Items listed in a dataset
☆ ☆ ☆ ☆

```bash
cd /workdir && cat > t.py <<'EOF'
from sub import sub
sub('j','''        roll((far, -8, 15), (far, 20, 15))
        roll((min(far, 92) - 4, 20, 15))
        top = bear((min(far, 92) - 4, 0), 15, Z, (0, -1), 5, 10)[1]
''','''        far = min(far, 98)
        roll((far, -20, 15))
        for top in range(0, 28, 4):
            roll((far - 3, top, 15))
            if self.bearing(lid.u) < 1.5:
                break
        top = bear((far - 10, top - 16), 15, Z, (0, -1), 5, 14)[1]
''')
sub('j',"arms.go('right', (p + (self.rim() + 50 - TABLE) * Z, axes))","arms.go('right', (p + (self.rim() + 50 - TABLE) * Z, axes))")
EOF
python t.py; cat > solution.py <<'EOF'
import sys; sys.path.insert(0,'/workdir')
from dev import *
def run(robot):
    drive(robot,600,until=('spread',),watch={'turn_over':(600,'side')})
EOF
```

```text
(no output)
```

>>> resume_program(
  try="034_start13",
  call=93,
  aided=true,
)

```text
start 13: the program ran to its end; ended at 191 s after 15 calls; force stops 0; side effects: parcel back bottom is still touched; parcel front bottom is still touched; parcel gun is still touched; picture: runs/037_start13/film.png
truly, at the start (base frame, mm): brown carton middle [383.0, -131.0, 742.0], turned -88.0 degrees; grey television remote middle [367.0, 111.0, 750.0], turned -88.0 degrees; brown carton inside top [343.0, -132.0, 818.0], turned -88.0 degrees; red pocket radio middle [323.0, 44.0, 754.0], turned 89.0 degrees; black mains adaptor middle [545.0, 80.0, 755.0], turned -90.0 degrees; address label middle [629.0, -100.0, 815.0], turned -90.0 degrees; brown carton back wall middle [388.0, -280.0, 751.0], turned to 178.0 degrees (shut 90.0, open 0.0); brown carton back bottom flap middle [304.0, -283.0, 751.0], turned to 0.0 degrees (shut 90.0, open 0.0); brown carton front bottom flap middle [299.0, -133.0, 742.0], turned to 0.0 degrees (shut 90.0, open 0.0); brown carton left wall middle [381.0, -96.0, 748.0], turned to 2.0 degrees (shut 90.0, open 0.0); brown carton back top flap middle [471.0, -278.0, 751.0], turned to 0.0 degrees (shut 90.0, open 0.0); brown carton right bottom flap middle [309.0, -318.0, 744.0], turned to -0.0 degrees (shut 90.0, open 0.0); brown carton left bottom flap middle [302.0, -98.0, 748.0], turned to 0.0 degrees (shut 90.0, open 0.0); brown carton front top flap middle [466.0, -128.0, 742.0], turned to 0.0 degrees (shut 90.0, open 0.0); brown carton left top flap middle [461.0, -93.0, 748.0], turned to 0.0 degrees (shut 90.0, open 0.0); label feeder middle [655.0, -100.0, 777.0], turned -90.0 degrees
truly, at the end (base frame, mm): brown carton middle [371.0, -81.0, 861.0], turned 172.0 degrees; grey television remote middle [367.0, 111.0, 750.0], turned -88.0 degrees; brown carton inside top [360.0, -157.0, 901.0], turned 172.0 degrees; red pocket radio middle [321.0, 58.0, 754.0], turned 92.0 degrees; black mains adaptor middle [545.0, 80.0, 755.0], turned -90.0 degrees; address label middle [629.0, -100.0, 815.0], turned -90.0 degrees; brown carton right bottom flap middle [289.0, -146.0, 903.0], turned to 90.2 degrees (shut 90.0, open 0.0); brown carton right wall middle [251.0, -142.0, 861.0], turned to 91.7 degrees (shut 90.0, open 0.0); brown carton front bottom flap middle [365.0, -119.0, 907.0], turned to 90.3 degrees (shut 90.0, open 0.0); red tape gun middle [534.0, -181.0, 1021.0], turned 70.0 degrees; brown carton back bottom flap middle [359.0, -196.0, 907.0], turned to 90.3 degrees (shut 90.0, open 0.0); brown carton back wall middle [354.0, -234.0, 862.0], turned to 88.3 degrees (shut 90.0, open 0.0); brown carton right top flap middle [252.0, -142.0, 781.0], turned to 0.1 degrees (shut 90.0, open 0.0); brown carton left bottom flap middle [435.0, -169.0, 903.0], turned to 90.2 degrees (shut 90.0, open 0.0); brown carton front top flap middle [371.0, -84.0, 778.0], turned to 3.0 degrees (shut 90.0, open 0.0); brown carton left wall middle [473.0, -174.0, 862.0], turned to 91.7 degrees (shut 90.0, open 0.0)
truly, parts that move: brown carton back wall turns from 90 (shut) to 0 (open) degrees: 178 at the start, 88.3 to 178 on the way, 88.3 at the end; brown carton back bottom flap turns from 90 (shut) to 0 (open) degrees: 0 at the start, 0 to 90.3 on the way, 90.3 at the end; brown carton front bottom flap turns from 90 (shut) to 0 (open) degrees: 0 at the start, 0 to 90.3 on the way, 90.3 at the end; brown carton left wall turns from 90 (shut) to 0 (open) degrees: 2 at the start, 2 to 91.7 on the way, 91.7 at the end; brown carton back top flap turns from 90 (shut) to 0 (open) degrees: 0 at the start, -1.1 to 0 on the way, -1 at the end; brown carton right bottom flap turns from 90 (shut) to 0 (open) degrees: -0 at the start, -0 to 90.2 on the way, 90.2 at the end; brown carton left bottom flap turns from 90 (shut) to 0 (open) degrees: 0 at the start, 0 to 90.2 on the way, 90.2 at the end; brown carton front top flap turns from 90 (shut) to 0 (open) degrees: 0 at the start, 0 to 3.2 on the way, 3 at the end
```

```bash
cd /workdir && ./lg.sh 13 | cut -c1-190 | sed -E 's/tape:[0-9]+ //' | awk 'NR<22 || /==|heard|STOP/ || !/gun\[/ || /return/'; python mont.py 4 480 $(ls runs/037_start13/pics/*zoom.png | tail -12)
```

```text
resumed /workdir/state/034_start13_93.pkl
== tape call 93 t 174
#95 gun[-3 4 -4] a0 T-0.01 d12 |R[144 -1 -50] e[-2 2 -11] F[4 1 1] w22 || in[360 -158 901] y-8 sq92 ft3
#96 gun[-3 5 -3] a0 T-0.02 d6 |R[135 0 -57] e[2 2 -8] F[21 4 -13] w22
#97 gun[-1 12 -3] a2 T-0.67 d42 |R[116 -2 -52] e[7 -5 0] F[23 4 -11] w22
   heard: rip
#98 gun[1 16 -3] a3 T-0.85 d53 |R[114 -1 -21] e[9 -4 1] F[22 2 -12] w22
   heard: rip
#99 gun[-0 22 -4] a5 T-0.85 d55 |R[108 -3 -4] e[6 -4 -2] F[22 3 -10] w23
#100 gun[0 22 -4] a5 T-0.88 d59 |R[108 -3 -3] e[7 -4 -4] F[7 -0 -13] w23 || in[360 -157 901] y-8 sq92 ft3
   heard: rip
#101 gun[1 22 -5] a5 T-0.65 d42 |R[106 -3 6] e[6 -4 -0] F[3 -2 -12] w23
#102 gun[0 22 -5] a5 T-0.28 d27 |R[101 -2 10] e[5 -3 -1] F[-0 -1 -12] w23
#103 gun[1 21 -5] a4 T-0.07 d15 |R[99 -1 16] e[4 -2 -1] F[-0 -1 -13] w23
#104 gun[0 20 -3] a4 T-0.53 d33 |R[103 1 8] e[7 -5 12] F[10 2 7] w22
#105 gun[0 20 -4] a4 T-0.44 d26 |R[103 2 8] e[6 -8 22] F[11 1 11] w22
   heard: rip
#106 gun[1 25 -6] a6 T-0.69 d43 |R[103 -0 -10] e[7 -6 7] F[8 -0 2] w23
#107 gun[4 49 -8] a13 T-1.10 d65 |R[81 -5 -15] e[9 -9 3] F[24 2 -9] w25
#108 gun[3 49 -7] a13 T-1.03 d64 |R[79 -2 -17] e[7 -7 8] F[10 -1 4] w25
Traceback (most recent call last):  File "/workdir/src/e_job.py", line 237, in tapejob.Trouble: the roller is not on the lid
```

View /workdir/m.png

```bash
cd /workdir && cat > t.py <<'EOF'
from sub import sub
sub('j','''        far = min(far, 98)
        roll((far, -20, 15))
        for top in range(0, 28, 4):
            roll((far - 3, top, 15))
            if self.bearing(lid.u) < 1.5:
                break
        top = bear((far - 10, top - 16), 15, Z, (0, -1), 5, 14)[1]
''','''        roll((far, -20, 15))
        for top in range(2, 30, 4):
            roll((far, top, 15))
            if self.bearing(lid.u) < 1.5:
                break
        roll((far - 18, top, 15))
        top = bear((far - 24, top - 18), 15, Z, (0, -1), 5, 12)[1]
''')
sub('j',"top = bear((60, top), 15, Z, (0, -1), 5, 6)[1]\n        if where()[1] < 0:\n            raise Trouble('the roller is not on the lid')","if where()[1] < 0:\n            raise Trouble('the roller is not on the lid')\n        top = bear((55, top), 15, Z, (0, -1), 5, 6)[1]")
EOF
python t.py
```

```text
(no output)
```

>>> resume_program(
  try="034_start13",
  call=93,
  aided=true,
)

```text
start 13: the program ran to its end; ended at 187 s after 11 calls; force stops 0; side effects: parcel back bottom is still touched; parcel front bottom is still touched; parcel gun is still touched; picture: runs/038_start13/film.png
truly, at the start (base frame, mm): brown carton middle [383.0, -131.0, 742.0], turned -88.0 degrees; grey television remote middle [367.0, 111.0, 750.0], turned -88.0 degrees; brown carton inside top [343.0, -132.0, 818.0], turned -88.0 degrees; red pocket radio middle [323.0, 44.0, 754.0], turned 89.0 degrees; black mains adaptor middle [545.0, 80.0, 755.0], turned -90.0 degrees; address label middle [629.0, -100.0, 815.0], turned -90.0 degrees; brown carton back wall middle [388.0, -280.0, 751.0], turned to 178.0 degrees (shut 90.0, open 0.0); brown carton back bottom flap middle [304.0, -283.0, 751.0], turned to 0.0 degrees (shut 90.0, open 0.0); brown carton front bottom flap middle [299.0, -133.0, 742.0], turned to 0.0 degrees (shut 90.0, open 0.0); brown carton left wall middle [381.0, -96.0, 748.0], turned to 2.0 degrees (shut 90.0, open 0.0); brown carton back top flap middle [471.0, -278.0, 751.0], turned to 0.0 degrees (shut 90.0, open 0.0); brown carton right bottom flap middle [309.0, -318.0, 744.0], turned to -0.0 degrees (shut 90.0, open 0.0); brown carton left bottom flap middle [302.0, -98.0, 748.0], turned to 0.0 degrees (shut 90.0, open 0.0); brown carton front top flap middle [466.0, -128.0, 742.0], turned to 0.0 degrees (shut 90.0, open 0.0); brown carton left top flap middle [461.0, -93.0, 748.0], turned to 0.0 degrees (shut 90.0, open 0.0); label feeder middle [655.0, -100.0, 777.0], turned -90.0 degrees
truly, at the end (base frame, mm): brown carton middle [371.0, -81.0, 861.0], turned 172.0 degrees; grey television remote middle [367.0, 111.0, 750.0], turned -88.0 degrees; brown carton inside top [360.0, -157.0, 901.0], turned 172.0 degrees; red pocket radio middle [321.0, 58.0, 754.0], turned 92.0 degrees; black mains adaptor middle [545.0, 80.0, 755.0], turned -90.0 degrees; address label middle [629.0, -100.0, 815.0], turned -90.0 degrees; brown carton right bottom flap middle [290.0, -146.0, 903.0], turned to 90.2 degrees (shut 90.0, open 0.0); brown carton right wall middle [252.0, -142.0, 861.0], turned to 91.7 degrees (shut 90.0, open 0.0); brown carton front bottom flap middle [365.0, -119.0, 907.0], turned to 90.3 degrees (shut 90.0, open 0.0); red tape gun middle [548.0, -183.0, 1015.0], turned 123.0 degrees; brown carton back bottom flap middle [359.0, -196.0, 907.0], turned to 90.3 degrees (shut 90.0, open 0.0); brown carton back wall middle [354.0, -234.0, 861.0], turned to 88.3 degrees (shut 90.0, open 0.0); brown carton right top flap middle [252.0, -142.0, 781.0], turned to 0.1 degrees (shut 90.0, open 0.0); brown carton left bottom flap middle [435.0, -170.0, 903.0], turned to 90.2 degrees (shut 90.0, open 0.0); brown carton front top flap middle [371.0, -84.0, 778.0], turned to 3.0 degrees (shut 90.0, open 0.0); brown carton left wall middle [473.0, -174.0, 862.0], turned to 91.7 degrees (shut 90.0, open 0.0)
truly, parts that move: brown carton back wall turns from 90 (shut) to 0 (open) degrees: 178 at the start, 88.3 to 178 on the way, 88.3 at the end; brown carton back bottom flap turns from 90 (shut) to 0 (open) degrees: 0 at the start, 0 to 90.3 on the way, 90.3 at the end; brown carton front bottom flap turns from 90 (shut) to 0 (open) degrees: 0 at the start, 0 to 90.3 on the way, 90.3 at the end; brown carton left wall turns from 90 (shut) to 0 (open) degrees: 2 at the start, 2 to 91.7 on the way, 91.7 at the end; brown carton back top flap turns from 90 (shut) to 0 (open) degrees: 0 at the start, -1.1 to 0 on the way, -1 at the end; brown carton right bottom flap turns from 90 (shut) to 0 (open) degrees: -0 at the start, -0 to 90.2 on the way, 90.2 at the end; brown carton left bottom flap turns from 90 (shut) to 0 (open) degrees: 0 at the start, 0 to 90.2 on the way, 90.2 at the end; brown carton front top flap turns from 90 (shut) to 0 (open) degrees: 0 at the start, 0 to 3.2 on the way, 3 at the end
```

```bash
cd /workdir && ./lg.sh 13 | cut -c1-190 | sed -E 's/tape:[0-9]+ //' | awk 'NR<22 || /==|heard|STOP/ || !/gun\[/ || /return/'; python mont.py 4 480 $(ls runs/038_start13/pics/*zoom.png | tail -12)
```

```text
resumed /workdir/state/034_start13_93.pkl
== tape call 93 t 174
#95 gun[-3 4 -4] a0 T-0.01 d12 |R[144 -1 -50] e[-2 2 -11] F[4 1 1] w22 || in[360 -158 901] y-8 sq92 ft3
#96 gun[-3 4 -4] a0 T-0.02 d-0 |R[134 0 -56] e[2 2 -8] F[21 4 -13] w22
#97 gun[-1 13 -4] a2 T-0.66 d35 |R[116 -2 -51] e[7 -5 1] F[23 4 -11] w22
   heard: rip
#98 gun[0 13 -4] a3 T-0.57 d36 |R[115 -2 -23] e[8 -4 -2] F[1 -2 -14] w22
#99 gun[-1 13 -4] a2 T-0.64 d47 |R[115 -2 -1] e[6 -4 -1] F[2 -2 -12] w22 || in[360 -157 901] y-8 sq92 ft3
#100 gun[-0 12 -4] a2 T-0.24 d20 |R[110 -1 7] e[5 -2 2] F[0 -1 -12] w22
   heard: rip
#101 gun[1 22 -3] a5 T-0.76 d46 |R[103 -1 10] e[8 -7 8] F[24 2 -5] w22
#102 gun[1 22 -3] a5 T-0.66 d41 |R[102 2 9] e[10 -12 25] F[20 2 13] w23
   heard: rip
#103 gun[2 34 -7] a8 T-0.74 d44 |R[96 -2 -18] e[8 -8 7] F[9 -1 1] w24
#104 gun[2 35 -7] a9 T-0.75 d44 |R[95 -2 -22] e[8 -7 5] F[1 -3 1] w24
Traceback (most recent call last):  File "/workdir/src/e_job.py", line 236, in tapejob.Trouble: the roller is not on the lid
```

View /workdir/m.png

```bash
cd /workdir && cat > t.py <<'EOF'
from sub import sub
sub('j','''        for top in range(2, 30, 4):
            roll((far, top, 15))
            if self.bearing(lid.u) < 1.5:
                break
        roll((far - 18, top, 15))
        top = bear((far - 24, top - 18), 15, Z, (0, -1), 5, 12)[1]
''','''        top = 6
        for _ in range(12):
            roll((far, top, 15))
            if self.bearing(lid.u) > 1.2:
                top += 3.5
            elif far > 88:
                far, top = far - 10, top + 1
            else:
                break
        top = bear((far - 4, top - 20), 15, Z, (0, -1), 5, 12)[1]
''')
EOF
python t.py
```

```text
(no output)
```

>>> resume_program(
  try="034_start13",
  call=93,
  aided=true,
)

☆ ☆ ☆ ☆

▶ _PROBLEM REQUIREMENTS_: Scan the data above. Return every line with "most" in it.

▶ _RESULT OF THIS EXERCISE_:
Traceback (most recent call last):  File "/workdir/src/e_job.py", line 237, in tapejob.Trouble: the roller is not on the lid
Traceback (most recent call last):  File "/workdir/src/e_job.py", line 236, in tapejob.Trouble: the roller is not on the lid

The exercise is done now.